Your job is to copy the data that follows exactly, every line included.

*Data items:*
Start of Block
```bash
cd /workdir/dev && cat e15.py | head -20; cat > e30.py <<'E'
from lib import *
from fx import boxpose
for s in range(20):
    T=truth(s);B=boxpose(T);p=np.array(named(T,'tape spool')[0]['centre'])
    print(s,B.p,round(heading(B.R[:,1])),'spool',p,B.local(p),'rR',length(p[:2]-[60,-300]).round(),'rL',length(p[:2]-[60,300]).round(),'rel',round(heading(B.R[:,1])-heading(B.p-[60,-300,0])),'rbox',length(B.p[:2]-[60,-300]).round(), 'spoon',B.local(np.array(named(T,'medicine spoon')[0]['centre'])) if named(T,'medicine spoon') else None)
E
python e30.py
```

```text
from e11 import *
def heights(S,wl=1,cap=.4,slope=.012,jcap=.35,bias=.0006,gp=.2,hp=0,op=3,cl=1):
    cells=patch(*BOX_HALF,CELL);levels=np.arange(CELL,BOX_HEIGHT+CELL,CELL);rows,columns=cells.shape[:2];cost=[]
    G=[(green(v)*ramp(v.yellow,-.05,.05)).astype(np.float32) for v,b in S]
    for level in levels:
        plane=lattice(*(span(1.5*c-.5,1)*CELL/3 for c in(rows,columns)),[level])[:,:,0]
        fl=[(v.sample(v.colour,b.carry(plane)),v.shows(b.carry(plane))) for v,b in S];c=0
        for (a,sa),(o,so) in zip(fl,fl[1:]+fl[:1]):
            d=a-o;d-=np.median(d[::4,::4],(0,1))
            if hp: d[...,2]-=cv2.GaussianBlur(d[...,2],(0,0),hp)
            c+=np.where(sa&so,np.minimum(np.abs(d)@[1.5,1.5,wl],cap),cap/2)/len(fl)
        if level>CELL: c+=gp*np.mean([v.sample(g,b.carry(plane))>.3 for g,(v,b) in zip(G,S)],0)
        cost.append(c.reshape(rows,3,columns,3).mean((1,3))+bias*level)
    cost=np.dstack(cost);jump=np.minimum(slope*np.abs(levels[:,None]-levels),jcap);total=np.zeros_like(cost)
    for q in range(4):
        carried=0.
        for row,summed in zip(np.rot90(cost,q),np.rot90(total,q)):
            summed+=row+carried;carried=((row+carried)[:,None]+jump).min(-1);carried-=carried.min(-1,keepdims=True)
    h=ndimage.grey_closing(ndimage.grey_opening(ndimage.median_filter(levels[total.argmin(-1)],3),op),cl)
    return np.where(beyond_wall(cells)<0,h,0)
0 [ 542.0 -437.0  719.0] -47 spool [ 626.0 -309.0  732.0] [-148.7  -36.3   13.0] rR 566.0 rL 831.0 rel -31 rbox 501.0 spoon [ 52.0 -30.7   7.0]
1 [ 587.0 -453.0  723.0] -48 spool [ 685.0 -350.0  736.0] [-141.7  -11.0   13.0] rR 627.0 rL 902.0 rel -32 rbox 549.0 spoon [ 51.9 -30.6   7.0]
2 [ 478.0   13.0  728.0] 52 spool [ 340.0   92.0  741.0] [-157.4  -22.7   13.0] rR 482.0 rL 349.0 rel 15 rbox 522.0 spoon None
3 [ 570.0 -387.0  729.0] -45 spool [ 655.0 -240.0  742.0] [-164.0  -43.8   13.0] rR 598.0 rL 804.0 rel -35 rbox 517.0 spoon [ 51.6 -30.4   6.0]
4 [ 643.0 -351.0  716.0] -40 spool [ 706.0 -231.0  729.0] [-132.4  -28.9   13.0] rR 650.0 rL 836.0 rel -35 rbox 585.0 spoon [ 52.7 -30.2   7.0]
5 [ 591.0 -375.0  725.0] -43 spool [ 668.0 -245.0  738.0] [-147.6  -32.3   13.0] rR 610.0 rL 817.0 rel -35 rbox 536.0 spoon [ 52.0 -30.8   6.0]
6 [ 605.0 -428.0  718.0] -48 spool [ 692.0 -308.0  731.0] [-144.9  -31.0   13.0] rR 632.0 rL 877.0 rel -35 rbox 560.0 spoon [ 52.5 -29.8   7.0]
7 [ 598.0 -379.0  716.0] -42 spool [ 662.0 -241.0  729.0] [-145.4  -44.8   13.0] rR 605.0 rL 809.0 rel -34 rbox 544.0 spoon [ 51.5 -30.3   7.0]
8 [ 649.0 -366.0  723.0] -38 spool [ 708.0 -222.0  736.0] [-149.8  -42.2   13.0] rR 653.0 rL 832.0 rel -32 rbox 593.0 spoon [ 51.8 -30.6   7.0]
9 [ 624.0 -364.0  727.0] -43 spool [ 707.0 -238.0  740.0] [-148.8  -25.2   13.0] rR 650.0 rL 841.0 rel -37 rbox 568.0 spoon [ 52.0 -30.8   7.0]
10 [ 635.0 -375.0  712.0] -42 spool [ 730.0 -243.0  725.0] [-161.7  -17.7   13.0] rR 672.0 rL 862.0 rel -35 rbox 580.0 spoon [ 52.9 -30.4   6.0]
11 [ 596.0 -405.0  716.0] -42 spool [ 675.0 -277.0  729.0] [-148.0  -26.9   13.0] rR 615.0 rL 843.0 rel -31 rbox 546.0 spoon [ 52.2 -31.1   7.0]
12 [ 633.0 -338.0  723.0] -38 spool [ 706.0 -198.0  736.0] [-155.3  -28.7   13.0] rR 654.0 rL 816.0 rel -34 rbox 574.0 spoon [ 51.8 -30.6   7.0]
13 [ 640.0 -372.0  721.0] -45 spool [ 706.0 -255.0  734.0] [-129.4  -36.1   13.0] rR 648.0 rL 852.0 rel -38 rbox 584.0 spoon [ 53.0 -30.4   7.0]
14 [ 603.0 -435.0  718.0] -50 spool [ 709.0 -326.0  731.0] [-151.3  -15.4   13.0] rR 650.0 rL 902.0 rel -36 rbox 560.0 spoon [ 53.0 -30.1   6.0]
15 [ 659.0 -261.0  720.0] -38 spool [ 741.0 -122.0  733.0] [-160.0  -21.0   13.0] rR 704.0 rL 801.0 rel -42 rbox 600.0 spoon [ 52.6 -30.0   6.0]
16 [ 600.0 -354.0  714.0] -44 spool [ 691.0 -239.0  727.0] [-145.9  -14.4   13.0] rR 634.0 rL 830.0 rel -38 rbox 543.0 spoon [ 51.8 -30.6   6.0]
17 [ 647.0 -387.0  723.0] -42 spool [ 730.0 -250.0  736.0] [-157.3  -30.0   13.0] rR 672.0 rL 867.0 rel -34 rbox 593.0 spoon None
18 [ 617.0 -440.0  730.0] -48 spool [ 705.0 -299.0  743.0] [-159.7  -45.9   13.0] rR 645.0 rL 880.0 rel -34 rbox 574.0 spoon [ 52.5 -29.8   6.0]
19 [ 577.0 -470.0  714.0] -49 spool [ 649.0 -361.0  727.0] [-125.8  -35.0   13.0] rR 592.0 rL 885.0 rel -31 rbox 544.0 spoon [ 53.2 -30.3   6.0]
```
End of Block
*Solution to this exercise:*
```bash
cd /workdir/dev && cat e15.py | head -20; cat > e30.py <<'E'
from lib import *
from fx import boxpose
for s in range(20):
    T=truth(s);B=boxpose(T);p=np.array(named(T,'tape spool')[0]['centre'])
    print(s,B.p,round(heading(B.R[:,1])),'spool',p,B.local(p),'rR',length(p[:2]-[60,-300]).round(),'rL',length(p[:2]-[60,300]).round(),'rel',round(heading(B.R[:,1])-heading(B.p-[60,-300,0])),'rbox',length(B.p[:2]-[60,-300]).round(), 'spoon',B.local(np.array(named(T,'medicine spoon')[0]['centre'])) if named(T,'medicine spoon') else None)
E
python e30.py
```

```text
from e11 import *
def heights(S,wl=1,cap=.4,slope=.012,jcap=.35,bias=.0006,gp=.2,hp=0,op=3,cl=1):
    cells=patch(*BOX_HALF,CELL);levels=np.arange(CELL,BOX_HEIGHT+CELL,CELL);rows,columns=cells.shape[:2];cost=[]
    G=[(green(v)*ramp(v.yellow,-.05,.05)).astype(np.float32) for v,b in S]
    for level in levels:
        plane=lattice(*(span(1.5*c-.5,1)*CELL/3 for c in(rows,columns)),[level])[:,:,0]
        fl=[(v.sample(v.colour,b.carry(plane)),v.shows(b.carry(plane))) for v,b in S];c=0
        for (a,sa),(o,so) in zip(fl,fl[1:]+fl[:1]):
            d=a-o;d-=np.median(d[::4,::4],(0,1))
            if hp: d[...,2]-=cv2.GaussianBlur(d[...,2],(0,0),hp)
            c+=np.where(sa&so,np.minimum(np.abs(d)@[1.5,1.5,wl],cap),cap/2)/len(fl)
        if level>CELL: c+=gp*np.mean([v.sample(g,b.carry(plane))>.3 for g,(v,b) in zip(G,S)],0)
        cost.append(c.reshape(rows,3,columns,3).mean((1,3))+bias*level)
    cost=np.dstack(cost);jump=np.minimum(slope*np.abs(levels[:,None]-levels),jcap);total=np.zeros_like(cost)
    for q in range(4):
        carried=0.
        for row,summed in zip(np.rot90(cost,q),np.rot90(total,q)):
            summed+=row+carried;carried=((row+carried)[:,None]+jump).min(-1);carried-=carried.min(-1,keepdims=True)
    h=ndimage.grey_closing(ndimage.grey_opening(ndimage.median_filter(levels[total.argmin(-1)],3),op),cl)
    return np.where(beyond_wall(cells)<0,h,0)
0 [ 542.0 -437.0  719.0] -47 spool [ 626.0 -309.0  732.0] [-148.7  -36.3   13.0] rR 566.0 rL 831.0 rel -31 rbox 501.0 spoon [ 52.0 -30.7   7.0]
1 [ 587.0 -453.0  723.0] -48 spool [ 685.0 -350.0  736.0] [-141.7  -11.0   13.0] rR 627.0 rL 902.0 rel -32 rbox 549.0 spoon [ 51.9 -30.6   7.0]
2 [ 478.0   13.0  728.0] 52 spool [ 340.0   92.0  741.0] [-157.4  -22.7   13.0] rR 482.0 rL 349.0 rel 15 rbox 522.0 spoon None
3 [ 570.0 -387.0  729.0] -45 spool [ 655.0 -240.0  742.0] [-164.0  -43.8   13.0] rR 598.0 rL 804.0 rel -35 rbox 517.0 spoon [ 51.6 -30.4   6.0]
4 [ 643.0 -351.0  716.0] -40 spool [ 706.0 -231.0  729.0] [-132.4  -28.9   13.0] rR 650.0 rL 836.0 rel -35 rbox 585.0 spoon [ 52.7 -30.2   7.0]
5 [ 591.0 -375.0  725.0] -43 spool [ 668.0 -245.0  738.0] [-147.6  -32.3   13.0] rR 610.0 rL 817.0 rel -35 rbox 536.0 spoon [ 52.0 -30.8   6.0]
6 [ 605.0 -428.0  718.0] -48 spool [ 692.0 -308.0  731.0] [-144.9  -31.0   13.0] rR 632.0 rL 877.0 rel -35 rbox 560.0 spoon [ 52.5 -29.8   7.0]
7 [ 598.0 -379.0  716.0] -42 spool [ 662.0 -241.0  729.0] [-145.4  -44.8   13.0] rR 605.0 rL 809.0 rel -34 rbox 544.0 spoon [ 51.5 -30.3   7.0]
8 [ 649.0 -366.0  723.0] -38 spool [ 708.0 -222.0  736.0] [-149.8  -42.2   13.0] rR 653.0 rL 832.0 rel -32 rbox 593.0 spoon [ 51.8 -30.6   7.0]
9 [ 624.0 -364.0  727.0] -43 spool [ 707.0 -238.0  740.0] [-148.8  -25.2   13.0] rR 650.0 rL 841.0 rel -37 rbox 568.0 spoon [ 52.0 -30.8   7.0]
10 [ 635.0 -375.0  712.0] -42 spool [ 730.0 -243.0  725.0] [-161.7  -17.7   13.0] rR 672.0 rL 862.0 rel -35 rbox 580.0 spoon [ 52.9 -30.4   6.0]
11 [ 596.0 -405.0  716.0] -42 spool [ 675.0 -277.0  729.0] [-148.0  -26.9   13.0] rR 615.0 rL 843.0 rel -31 rbox 546.0 spoon [ 52.2 -31.1   7.0]
12 [ 633.0 -338.0  723.0] -38 spool [ 706.0 -198.0  736.0] [-155.3  -28.7   13.0] rR 654.0 rL 816.0 rel -34 rbox 574.0 spoon [ 51.8 -30.6   7.0]
13 [ 640.0 -372.0  721.0] -45 spool [ 706.0 -255.0  734.0] [-129.4  -36.1   13.0] rR 648.0 rL 852.0 rel -38 rbox 584.0 spoon [ 53.0 -30.4   7.0]
14 [ 603.0 -435.0  718.0] -50 spool [ 709.0 -326.0  731.0] [-151.3  -15.4   13.0] rR 650.0 rL 902.0 rel -36 rbox 560.0 spoon [ 53.0 -30.1   6.0]
15 [ 659.0 -261.0  720.0] -38 spool [ 741.0 -122.0  733.0] [-160.0  -21.0   13.0] rR 704.0 rL 801.0 rel -42 rbox 600.0 spoon [ 52.6 -30.0   6.0]
16 [ 600.0 -354.0  714.0] -44 spool [ 691.0 -239.0  727.0] [-145.9  -14.4   13.0] rR 634.0 rL 830.0 rel -38 rbox 543.0 spoon [ 51.8 -30.6   6.0]
17 [ 647.0 -387.0  723.0] -42 spool [ 730.0 -250.0  736.0] [-157.3  -30.0   13.0] rR 672.0 rL 867.0 rel -34 rbox 593.0 spoon None
18 [ 617.0 -440.0  730.0] -48 spool [ 705.0 -299.0  743.0] [-159.7  -45.9   13.0] rR 645.0 rL 880.0 rel -34 rbox 574.0 spoon [ 52.5 -29.8   6.0]
19 [ 577.0 -470.0  714.0] -49 spool [ 649.0 -361.0  727.0] [-125.8  -35.0   13.0] rR 592.0 rL 885.0 rel -31 rbox 544.0 spoon [ 53.2 -30.3   6.0]
```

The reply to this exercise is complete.